Nuno Venturinha is Assistant Professor of Philosophy at the Nova University of Lisbon. He has taught as a visiting lecturer at the University of Lisbon and as a visiting professor at the Universities of São Paulo and Valencia. He was also a visiting researcher on various occasions at the Universities of Bergen, Innsbruck, Oxford, Cambridge and Helsinki. His current work concentrates on a variety of issues in epistemology. He is the author of Lógica, Ética, Gramática: Wittgenstein e o Método da Filosofia (INCM, 2010), and the editor of Wittgenstein After His Nachlass (Palgrave Macmillan, 2010) and The Textual Genesis of Wittgenstein's Philosophical Investigations (Routledge, 2013)
This book approaches classic epistemological problems from a contextualist perspective. The author takes as his point of departure the fact that we are situated beings, more specifically that every single moment in our lives is already given within the framework of a specific context in the midst of which we understand ourselves and what surrounds us.
In the process of his investigation, the author explores, in a fresh way, the works of key thinkers in epistemology.

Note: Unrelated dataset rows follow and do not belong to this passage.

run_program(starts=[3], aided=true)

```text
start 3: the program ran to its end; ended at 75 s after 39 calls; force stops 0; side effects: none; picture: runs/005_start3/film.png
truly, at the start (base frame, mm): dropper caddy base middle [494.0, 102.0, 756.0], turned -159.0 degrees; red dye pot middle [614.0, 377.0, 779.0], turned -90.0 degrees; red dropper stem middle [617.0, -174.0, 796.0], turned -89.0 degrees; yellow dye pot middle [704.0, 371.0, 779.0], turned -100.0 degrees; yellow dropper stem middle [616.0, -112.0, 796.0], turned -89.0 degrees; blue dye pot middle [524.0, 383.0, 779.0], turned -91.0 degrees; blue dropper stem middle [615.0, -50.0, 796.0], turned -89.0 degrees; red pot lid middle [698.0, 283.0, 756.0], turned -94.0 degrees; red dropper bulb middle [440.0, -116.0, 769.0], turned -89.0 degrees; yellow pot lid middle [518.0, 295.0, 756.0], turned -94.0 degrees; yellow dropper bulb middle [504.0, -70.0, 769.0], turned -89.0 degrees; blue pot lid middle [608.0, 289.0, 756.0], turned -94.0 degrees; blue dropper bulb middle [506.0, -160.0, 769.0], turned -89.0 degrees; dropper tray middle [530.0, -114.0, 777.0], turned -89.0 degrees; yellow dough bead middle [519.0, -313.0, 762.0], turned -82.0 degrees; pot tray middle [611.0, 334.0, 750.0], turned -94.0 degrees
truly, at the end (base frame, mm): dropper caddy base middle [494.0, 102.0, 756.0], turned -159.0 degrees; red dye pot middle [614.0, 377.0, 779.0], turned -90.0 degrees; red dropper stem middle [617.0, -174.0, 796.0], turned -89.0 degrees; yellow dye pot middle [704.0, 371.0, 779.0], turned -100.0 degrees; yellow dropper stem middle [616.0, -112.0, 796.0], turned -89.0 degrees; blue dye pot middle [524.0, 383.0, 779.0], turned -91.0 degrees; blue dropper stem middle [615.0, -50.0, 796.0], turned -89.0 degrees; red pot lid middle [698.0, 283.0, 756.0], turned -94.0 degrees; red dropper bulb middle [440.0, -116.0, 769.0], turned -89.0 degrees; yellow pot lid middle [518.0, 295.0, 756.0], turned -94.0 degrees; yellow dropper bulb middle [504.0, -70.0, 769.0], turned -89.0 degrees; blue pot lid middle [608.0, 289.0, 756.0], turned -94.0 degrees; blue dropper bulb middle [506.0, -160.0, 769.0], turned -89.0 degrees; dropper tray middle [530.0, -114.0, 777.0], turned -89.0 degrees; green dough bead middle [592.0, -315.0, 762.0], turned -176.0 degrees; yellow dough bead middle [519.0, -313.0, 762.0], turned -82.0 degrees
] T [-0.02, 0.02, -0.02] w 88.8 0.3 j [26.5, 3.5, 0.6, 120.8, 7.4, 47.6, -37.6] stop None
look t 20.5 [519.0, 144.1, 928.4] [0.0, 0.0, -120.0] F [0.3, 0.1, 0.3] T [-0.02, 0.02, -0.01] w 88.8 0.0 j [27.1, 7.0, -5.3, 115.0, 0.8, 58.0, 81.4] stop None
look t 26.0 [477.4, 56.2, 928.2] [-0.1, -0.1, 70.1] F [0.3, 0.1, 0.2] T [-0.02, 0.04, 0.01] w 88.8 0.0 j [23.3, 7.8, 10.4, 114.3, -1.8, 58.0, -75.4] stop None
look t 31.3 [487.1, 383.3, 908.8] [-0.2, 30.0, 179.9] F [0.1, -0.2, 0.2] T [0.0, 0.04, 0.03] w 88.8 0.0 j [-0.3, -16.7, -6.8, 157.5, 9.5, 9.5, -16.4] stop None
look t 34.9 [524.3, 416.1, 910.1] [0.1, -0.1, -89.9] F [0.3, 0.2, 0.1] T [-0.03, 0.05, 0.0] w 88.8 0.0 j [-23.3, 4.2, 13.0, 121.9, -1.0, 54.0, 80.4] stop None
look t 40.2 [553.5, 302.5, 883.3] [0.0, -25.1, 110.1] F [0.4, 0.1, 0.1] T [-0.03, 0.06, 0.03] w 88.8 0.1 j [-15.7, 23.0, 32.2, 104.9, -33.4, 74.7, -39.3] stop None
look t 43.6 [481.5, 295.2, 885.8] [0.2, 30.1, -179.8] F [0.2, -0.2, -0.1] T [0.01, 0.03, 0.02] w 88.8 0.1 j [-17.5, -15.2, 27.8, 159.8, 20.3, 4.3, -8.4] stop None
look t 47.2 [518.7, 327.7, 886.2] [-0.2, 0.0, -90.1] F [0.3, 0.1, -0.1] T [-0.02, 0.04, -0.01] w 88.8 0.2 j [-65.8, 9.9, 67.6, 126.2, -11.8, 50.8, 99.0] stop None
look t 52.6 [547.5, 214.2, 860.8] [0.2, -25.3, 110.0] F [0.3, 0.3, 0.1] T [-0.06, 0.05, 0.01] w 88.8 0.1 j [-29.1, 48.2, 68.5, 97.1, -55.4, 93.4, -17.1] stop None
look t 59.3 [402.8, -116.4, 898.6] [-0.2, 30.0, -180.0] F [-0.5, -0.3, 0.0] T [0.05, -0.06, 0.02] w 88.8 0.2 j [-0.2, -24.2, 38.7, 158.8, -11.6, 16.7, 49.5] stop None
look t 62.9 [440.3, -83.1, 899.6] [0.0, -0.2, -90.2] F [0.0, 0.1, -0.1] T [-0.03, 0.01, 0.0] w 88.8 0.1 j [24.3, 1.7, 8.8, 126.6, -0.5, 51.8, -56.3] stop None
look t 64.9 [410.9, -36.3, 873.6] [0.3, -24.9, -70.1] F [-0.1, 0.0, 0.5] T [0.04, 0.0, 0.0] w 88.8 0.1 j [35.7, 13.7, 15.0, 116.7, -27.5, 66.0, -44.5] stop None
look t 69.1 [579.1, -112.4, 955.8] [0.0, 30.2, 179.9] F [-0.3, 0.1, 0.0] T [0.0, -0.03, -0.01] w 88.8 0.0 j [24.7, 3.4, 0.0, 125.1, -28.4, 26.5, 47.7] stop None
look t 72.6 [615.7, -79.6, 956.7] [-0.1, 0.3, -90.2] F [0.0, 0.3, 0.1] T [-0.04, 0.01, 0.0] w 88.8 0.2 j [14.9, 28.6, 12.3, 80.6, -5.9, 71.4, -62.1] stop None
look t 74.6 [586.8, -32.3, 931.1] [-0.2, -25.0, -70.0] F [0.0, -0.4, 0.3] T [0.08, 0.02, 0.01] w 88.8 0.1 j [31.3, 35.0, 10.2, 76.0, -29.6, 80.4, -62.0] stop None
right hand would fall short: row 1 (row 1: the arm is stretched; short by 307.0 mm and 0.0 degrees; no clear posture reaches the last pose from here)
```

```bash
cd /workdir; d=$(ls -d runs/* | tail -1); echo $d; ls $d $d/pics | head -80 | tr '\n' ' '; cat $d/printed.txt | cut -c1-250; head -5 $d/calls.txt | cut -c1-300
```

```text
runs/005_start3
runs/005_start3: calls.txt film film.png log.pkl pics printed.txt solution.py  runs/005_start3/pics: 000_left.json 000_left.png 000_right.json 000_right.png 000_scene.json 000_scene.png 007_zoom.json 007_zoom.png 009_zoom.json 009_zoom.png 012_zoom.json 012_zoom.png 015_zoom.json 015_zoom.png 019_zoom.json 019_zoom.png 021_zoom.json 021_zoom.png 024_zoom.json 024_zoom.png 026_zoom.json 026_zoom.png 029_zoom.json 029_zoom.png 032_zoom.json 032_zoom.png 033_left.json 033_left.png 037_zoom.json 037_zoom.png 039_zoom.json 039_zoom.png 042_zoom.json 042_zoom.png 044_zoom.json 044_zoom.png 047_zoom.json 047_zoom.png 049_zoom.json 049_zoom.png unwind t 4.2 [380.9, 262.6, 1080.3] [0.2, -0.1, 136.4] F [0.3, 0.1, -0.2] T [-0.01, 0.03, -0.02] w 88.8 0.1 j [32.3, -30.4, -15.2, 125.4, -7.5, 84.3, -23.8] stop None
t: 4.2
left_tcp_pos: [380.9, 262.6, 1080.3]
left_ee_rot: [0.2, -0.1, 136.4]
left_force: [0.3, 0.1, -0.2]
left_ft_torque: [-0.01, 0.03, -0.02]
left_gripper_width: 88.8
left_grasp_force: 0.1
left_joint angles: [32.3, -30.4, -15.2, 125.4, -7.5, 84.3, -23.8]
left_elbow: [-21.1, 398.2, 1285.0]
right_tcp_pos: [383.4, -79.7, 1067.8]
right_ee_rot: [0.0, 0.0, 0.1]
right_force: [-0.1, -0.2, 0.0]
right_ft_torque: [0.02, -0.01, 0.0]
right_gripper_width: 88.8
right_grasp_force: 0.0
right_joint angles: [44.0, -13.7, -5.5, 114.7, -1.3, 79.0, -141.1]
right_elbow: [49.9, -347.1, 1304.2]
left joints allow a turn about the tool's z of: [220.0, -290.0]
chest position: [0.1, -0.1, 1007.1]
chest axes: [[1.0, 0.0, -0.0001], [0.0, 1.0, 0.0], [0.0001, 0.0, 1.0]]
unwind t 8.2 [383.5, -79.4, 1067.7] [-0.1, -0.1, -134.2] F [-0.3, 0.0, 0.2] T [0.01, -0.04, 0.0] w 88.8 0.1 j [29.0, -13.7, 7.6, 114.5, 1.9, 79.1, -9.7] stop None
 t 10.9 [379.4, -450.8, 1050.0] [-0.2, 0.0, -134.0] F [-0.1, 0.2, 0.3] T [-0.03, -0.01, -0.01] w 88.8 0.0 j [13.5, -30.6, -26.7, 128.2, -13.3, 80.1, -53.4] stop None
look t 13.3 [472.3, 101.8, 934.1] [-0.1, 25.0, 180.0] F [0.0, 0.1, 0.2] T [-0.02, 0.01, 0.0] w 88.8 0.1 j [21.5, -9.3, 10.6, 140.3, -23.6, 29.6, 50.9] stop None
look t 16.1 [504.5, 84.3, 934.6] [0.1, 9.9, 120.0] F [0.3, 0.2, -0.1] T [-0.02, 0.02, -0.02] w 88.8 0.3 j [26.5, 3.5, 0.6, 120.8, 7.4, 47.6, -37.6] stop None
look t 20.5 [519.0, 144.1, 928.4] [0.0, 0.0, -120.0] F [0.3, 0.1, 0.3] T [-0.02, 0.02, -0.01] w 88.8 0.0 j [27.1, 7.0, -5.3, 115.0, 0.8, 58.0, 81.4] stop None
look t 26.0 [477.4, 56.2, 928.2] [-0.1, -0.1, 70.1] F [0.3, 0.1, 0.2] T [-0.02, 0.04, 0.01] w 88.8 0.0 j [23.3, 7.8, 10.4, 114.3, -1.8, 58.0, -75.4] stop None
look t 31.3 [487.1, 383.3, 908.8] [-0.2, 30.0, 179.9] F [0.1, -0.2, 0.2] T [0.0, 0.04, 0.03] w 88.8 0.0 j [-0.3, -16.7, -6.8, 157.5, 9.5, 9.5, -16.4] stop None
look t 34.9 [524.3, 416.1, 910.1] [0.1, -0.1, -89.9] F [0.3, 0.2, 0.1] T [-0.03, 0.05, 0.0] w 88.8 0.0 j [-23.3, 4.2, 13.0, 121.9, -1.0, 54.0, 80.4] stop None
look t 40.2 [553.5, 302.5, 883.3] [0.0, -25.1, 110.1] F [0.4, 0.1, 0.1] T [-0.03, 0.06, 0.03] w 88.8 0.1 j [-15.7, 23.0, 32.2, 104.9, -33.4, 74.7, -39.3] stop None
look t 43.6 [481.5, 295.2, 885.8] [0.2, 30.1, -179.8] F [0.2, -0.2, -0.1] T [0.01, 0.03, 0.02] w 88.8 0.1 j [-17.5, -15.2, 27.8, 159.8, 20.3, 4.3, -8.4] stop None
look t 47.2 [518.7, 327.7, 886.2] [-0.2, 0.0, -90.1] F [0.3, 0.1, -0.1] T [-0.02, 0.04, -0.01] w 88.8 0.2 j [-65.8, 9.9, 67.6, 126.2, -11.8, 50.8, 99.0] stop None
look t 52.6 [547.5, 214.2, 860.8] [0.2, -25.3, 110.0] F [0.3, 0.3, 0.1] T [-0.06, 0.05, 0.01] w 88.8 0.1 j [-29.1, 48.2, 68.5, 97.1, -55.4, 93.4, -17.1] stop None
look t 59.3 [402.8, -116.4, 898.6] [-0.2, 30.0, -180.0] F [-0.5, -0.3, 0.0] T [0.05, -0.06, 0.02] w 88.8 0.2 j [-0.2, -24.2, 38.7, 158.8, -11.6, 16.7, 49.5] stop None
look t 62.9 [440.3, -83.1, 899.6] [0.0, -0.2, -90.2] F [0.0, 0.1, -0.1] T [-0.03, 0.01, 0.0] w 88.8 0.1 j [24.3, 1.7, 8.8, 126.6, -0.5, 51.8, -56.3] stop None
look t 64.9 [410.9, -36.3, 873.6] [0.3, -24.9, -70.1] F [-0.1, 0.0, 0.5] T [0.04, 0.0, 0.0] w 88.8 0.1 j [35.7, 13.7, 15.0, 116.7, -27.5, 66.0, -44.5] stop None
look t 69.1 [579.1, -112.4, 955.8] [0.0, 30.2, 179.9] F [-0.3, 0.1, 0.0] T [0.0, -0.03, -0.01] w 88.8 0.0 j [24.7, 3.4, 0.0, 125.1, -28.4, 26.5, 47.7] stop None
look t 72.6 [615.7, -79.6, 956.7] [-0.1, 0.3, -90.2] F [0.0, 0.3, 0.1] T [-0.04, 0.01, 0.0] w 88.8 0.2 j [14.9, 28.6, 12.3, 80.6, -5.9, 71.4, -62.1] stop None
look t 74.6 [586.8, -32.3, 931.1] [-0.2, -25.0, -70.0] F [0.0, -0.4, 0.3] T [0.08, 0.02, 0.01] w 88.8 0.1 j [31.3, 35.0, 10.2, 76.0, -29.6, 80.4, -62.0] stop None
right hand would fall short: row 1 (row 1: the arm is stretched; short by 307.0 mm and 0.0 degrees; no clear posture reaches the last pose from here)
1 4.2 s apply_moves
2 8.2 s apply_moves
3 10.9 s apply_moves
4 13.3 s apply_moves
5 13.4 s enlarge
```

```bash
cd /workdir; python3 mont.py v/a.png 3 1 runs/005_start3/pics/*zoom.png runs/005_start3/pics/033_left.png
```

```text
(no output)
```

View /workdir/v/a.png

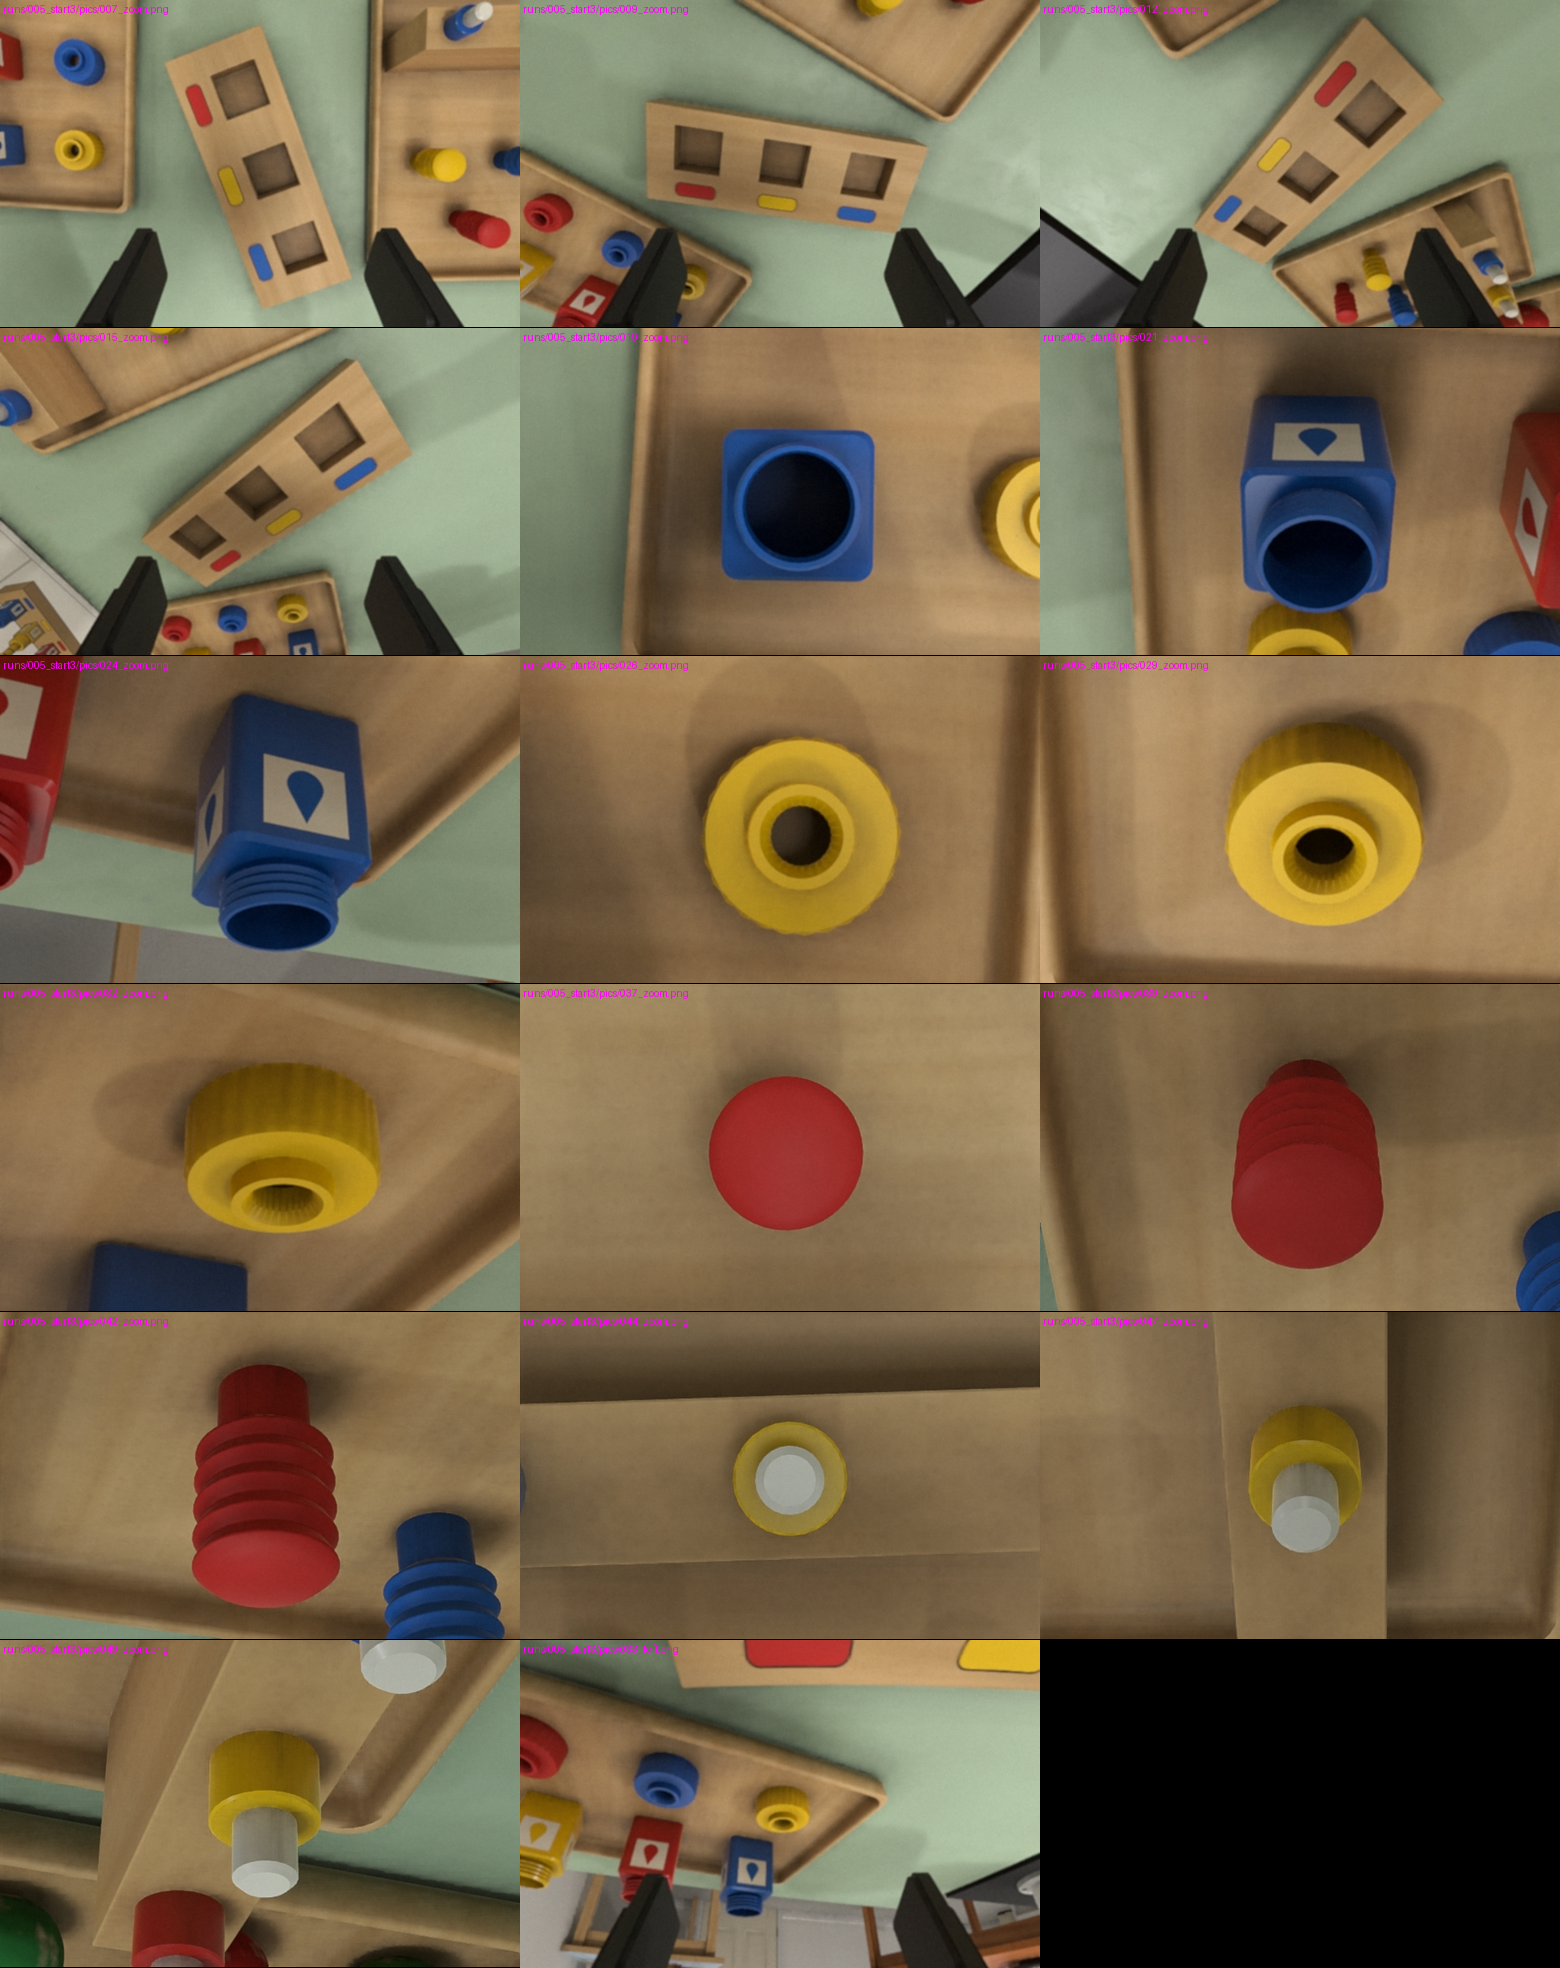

These include Bernard Bolzano, René Descartes, Gottlob Frege, Edmund Husserl, Immanuel Kant and Ludwig Wittgenstein, but also contemporary authors such as Stewart Cohen, Keith DeRose, David Lewis, Duncan Pritchard, Ernest Sosa and Charles Travis. Some of the topics covered are attributions of knowledge, the correspondence theory of truth, objectivity and subjectivity, possible worlds, primary and secondary evidence, scepticism, transcendentalism and relativism. The book also introduces a new contextualist thought-experiment for dealing with moral questions.
Contextualism has received a great deal of attention in contemporary epistemology. It has the potential to resolve a number of issues that traditional epistemological approaches cannot address. In particular, a contextualist view opens the way to an understanding of those cognitive processes that require situational information to be fully grasped. However, contextualism poses serious difficulties in regard to epistemic invariance. This book offers readers an innovative approach to some fundamental questions in this field.